Pushbutton information message
A pushbutton information message is a recorded message that provides the name of the street and intersection with which that pushbutton is associated. It can also provide other information about the intersection signalization or geometry.
Manufacturers refer to this feature by different names, including:
- Voice on location
- Informational message
- Verbal message
- Additional message
- Instructional/location message
The pushbutton information message is provided from a speaker located at the pushbutton, during the flashing and steady DONT WALK intervals only. The message is intended to be audible when standing at the pushbutton location. Pedestrians are required to press the pushbutton for more than one second (see extended button press) to access the additional verbal message.
The pushbutton information message, in conjunction with the tactile arrow, can clarify street names and the crosswalk controlled and signaled by the device. This is particularly important if speech WALK messages are used. To be effective, the pushbutton information message must indicate which street is actuated by the pushbutton, and the arrow must point in the direction of travel on the described crosswalk.
A message that includes only the intersection street names, without clarifying which street is actuated by the pushbutton, provides ambiguous information. See recommendations, below, for pushbutton message wording.
MUTCD requires pushbutton information messages to begin with the word “Wait”.(2009, Section 4E.13, P10), followed by the intersection identification message and any geometric or signalization information that is provided. The MUTCD also provides guidance stating that speech pushbutton information messages should not be used to provide landmark information or to inform pedestrians with visual disabilities about detours or temporary traffic control situations.
A combination of information formats, raised characters, Braille, and audible information, will accommodate the most users.
Pushbutton information messages should be developed according to the following models (Bentzen et al. 2002). As noted above, the MUTCD requires pushbutton information messages to begin with the word “wait”. See additional information in Appendix C.
- Model pushbutton message: "Wait to cross Howard at Grand."
- Model pushbutton message for intersections having an exclusive pedestrian phase with right turns-on-red prohibited: "Wait to cross Howard at Grand. Wait for red light for all vehicles"
- Model pushbutton message for intersections having an exclusive pedestrian phase with right turns-on-red permitted: "Wait to cross Howard at Grand. Wait for red light for all vehicles. Right turn on red permitted."
- Model pushbutton message for angled crosswalks: "Wait to cross Howard at Grand. Crosswalk angles right."
- Model pushbutton message for crosswalks to medians where a second button push is required: "Wait to cross Howard at Grand. Short WALK phase. Raised [or cut-through] median with second pushbutton."
- Model pushbutton message for signalized crosswalks to splitter islands: "Wait to cross right turn lane to island for Howard and Grand crosswalks."
- Model pushbutton message for crosswalks at "T" intersections: "Wait to cross Howard at Grand." (Not different from standard intersection identification message.)

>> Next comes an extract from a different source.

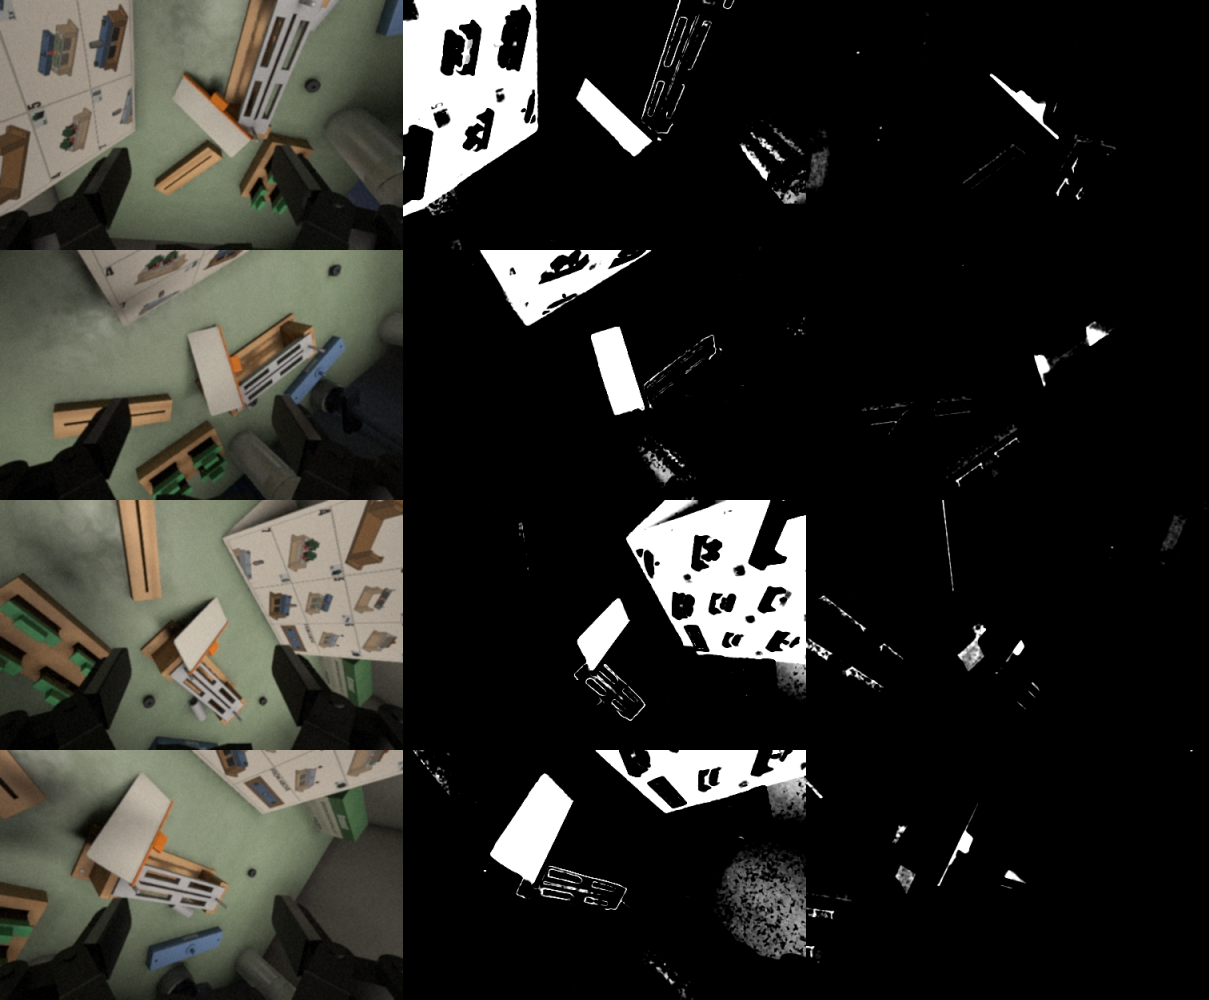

Use "Street," "Avenue," etc., where needed, to avoid ambiguity.
Keep the word order illustrated in the above model messages.
Some model messages have complete sentences for best comprehension.
When to use
Pushbutton information messages are necessary where speech WALK messages are used. If pedestrians do not know the name of the street they are crossing, the speech WALK message does not clarify which street is being signaled.
A pushbutton information message can be helpful in providing location information on demand to pedestrians who are blind or who have low vision.
The MUTCD standards and guidance regarding pushbutton information messages is Section 4E.13, P9 - 12.
Section 4E.12, P2 requires an extended pushbutton press to actuate additional features such as the pushbutton information message.
An APS pushbutton should not be used for landmark information or to inform pedestrians with visual impairments about detours or temporary traffic control, according to recent research (Bentzen et al. 2002).
How used by pedestrians who are blind or who have low vision
Pedestrians who are unfamiliar with an intersection, or who wish to confirm their location, will:
- Locate and depress the pushbutton for one second or more
- Stand beside the pushbutton speaker to listen to the pushbutton information message
- Push the button again, if desired, to hear the message repeated
At a location with two pushbuttons on the same pole and speech WALK messages, it is particularly important that users understand and recognize the street name.